乌蔓凭借着记忆领着郁家泽找到了那家餐馆。
那是一家私房菜,外头有个小院子,夏天的时候老板就会支几把桌椅,客人们可以边吃饭边眺望远处的苍山。只不过如今是冬季,在大理这个季节虽然比起其他地方已经不算冷,但坐在外面吃饭还是有些勉强。
这个时候已经过了饭点,街道上逛的人多,餐馆内却冷冷清清。两个人在角落靠近院子的落地窗外坐下。郁家泽注意到店内的中心还有个小舞台,地上置着一把吉他和一个空椅子。
乌蔓注意到他的视线,解释说:“这家店有民谣表演,但只有客流量大的时段才开放。”乌蔓有点遗憾地说,“我两次来都那么不凑巧,听不上。”
“这还不简单?”
郁家泽起身走向柜台,和老板耳语了几句,不一会儿气定神闲地走回原位。
“等看着吧。”
不一会儿,随着菜色一起上来的,还有歌手。
乌蔓诧异道:“这是专门叫来给我们演唱的?”
郁家泽笑着说:“小鸟,你要知道一件事——这世界上没有钱搞不定的东西。她不仅只为我们唱,你还可以任意点你想听的歌。”
歌手闻言一脸黑线,连忙补充道:“但我也不是什么都会的……ktv也没有全部的曲目呢。”
她的口音听上
去有几分别扭,普通话并不是很标准。
乌蔓好奇道:“你是港台的吗?”
“对!”女歌手撩了撩头发,“我是香港人,以前都在铜锣湾街头唱,在那边唱腻了,就想来大陆转转。
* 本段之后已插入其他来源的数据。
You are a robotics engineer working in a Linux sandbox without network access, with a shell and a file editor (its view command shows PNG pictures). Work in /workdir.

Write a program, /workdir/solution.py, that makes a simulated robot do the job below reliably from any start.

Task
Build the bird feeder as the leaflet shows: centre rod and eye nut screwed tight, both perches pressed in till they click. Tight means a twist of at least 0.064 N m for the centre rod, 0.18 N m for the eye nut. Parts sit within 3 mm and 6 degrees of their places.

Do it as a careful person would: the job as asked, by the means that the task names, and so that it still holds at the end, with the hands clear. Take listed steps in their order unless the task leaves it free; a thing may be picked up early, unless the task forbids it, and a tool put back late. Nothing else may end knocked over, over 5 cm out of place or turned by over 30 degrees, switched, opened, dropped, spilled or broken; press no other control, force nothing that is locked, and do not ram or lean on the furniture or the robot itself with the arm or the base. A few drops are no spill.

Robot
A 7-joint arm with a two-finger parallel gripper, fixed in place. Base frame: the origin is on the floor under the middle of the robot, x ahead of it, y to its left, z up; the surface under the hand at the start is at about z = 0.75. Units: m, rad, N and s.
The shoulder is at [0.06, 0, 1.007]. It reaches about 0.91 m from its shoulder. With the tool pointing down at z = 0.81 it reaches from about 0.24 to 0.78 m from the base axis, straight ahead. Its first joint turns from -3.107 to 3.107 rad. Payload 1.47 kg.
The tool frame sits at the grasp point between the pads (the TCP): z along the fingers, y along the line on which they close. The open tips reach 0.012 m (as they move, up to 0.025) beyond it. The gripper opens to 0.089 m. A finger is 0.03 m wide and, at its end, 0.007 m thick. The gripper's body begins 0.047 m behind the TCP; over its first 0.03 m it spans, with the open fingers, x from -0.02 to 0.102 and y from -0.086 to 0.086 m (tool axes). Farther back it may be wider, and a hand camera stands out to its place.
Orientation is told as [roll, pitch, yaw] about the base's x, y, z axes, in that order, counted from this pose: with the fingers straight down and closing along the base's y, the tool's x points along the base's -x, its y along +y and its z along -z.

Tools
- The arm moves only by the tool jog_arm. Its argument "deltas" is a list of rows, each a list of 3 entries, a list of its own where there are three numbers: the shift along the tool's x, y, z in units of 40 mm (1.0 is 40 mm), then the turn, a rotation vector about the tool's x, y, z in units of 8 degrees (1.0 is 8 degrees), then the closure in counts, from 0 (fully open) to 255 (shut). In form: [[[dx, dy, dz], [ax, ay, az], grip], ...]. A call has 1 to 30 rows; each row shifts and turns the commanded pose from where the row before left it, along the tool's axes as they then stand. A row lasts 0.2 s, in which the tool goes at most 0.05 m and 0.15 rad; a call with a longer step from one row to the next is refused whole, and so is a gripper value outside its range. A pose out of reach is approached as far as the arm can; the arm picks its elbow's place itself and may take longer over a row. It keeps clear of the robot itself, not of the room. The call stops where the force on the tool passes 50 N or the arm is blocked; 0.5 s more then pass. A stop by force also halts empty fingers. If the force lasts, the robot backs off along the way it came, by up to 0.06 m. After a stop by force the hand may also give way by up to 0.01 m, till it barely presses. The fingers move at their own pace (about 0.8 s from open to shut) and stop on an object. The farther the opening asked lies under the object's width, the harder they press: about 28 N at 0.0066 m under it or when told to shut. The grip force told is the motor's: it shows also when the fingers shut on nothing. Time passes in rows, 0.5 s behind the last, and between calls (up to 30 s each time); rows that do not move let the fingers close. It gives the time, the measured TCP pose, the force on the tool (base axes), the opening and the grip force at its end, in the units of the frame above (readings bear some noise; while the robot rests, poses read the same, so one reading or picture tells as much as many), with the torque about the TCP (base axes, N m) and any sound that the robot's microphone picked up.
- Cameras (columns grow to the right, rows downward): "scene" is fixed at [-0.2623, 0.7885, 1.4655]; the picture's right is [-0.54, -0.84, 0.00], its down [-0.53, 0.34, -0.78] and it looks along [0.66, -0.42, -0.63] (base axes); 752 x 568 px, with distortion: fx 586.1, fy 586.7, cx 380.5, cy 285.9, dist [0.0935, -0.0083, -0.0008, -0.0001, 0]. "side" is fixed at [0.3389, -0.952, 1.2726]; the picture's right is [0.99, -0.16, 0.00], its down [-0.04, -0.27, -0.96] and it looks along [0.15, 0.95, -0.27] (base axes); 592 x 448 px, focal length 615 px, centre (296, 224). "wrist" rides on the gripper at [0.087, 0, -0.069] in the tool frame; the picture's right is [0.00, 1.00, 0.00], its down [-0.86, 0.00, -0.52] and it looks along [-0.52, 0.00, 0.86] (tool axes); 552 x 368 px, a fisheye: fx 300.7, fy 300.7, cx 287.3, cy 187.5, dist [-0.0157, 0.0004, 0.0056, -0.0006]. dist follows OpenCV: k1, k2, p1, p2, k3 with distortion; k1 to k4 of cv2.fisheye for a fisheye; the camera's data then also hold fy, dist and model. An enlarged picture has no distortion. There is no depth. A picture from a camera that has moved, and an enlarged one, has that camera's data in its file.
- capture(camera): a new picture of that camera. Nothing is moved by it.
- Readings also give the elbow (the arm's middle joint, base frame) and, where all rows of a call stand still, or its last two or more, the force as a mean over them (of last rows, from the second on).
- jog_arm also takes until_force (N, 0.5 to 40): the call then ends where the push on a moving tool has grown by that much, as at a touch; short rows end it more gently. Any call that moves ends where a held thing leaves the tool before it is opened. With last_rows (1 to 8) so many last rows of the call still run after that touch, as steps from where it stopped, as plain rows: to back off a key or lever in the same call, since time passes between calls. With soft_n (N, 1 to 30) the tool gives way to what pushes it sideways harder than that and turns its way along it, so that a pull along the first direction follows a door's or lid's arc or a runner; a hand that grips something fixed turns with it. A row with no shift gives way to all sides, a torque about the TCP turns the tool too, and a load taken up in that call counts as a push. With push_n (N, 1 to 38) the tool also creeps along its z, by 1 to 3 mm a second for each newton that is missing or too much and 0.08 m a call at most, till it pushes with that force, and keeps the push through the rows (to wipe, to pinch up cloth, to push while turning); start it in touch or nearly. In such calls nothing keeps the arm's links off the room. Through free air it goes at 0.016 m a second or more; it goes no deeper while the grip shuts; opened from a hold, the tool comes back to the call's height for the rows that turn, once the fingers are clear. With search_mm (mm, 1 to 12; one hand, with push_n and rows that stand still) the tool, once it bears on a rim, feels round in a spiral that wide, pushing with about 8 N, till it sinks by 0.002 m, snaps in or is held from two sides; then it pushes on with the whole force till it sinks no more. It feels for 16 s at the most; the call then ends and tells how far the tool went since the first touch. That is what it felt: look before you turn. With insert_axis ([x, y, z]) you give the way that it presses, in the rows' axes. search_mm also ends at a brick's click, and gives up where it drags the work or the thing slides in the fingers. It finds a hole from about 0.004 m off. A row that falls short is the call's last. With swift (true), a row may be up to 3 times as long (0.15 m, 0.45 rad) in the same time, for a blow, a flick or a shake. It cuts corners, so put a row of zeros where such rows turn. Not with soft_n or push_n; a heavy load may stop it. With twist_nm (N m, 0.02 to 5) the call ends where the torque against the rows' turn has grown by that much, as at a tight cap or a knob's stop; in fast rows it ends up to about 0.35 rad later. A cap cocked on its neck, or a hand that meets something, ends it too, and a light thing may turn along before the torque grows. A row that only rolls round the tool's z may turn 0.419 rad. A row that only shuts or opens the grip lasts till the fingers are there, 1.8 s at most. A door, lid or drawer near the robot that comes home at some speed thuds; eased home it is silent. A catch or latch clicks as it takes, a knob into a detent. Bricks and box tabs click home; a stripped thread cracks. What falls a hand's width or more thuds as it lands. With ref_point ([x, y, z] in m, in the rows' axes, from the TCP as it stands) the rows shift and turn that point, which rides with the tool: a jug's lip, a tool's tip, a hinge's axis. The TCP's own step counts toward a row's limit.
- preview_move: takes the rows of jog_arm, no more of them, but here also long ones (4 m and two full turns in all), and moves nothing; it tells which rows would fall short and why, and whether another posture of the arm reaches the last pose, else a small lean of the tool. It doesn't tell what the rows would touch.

大理是我的第一站,结果这里太舒服了,我就一直没走。”
乌蔓忍不住想起之前那一年多在三流歌舞团混温饱的日子,过的也是这么颠沛流离的生活。那个时候除了没钱其实都挺开心的,无拘无束,浪荡天涯。
但没钱其实就是最大的问题。
从某种程度上,郁家泽刚才说的话没有错。谁能免俗呢?女歌手再怎么自由,还不是今夜要为了几张票子单独为他们献唱,哪怕他们点两只老虎她都得装疯卖傻地接下去。
乌蔓突生感慨,回过神来说:“我也不指定什么了,就请你唱你特别拿手的吧。”
女歌手拿起吉他,调了下麦,看向院子外,沉思了一会儿:“苍山下雪了,我唱一首应景的歌吧,歌名叫《痴情司》。”
她低下头,自弹了一段前奏,厚重的嗓音开唱道:
“梦还没有完,大寒尚有蝉
夜来冒风雪,叫唤着雨点。
……”
粤语歌词他们并不是很听得懂,乌蔓只觉得旋律带着几分无可奈何的悲怆。